Тоня ничего не ответила. Она отрицательно покачала головой, и только слезы покатились вниз, оставив два следа в наспех положенной на щеки пудре.
— Точно знаю, Антонина Дональдовна! Газета за него заступится, а к мнению газеты прислушаются… Скоро из больницы наш главный выйдет, Макарцев. Он к Ивлеву хорошо относится, понимает, что это талантливый человек. Он позвонит и все такое… Вот увидите!
— Куда позвонит, Надюша? Ты осталась такой же наивной девочкой, как была!
— Нет! — запротестовала Сироткина. — Может, я и наивная, но не такая, как вы думаете! Верьте, это главное!..
— Постараюсь…
— Да, чуть не забыла, а то б ушла… Я привезла гонорар вашего мужа — в бухгалтерии просили передать…
Сироткина поспешно вынула конверт, положила на стол. Ивлева не взглянула.
— Ну а ты-то как живешь, Надя?
— Я? Замечательно. Весело! Такой круговорот — некогда оглянуться. Учусь в университете, на вечернем, кончаю. В общем, порядок…
— Тебе можно позавидовать…
— Мне многие завидуют. Даже стыдно, когда у тебя все так хорошо… А как ваш сын?
— Сейчас у бабушки, растет…
— Ну, я пойду, — поднялась Надежда. — Извините, что ворвалась без приглашения.
— Наоборот, Надя, я очень рада. Посиди, чаю попьем…
— В другой раз… Загляну, как только что-нибудь узнаю.
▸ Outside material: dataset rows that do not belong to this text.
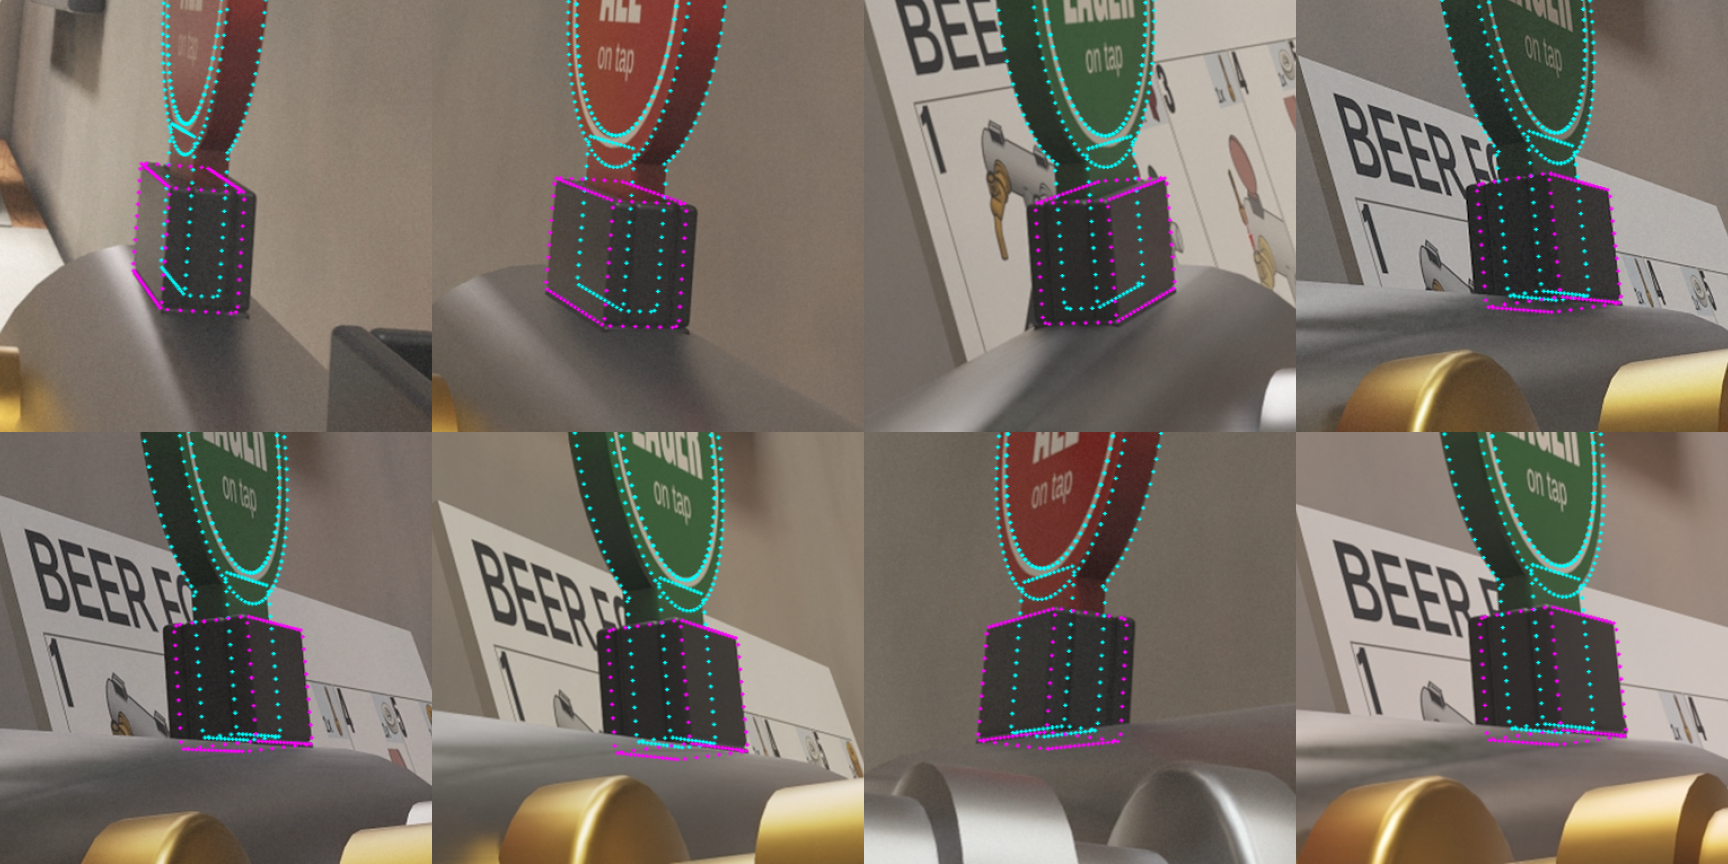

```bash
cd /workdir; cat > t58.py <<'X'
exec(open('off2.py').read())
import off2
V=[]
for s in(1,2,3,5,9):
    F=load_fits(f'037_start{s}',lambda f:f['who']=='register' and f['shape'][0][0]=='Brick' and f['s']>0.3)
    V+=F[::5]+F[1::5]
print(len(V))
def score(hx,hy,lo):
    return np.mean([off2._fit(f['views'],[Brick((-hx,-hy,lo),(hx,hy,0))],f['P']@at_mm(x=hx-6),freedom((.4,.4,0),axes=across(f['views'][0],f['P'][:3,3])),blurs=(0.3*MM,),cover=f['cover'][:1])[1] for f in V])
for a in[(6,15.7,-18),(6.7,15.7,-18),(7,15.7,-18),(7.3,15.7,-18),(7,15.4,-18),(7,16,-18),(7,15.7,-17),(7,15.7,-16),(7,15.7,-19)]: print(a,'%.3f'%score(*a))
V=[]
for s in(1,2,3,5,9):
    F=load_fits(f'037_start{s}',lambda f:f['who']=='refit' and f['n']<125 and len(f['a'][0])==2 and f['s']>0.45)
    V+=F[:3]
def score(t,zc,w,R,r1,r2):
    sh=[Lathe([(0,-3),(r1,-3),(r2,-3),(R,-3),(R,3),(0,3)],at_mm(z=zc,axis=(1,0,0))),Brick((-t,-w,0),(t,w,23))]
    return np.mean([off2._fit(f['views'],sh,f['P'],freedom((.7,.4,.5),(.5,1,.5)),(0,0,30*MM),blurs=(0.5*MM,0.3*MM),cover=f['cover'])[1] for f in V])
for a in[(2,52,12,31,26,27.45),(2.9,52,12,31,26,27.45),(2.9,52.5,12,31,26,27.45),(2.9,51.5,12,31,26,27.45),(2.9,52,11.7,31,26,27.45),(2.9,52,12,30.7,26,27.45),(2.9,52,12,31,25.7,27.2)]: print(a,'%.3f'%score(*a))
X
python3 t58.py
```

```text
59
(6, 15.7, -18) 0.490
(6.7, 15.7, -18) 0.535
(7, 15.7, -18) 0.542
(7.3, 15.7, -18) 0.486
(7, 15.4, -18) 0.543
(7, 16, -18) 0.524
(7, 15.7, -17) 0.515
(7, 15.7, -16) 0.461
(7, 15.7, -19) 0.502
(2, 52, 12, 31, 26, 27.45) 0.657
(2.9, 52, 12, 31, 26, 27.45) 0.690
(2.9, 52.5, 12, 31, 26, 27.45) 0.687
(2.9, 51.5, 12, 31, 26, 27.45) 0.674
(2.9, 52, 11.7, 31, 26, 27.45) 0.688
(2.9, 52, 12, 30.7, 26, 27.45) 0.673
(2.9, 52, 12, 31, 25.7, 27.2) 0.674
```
Закрывая за Надей дверь, Тоня ощутила знакомый запах духов. Запах этот раздражал ее давно, однако она не придавала ему значения. Только теперь слабая догадка пришла к ней, но она не позволила этой мысли развиться и поразить ее сознание неожиданным открытием.
На улицу Надя выскочила вприпрыжку, довольная собой. Тоненькая и устремленная, улыбаясь, она спешила к метро, и прохожие смотрели ей вслед. Она предчувствовала, что отец дома. Но когда действительно застала его на кухне, вспомнила: он утром говорил, что после совещания приедет рано, а потом снова уедет и ночевать не вернется. Она была уверена, что у него есть женщина, не может не быть. Просто он считает ее ребенком, и это скрывает. И раньше бывало, он неожиданно заявлял, что не придет ночевать — у него командировка. А тут не объяснил причину — не захотел врать. Это уже прогресс.
— Здравствуй, папочка!
Василий Гордеевич сидел без пиджака в белой рубашке с расслабленным галстуком и жевал. Она обняла отца за шею, прижалась к его спине. Из Надиной комнаты доносилась музыка, ласковая и мягкая.
— Это ты включил проигрыватель?
— Да!
— Ты что — влюбился?
Он молча усмехнулся.
— Выбрит тщательней, чем обычно, музыка…
— Побрился в парикмахерской ЦК, пластинку мне подарил мой зам. Все?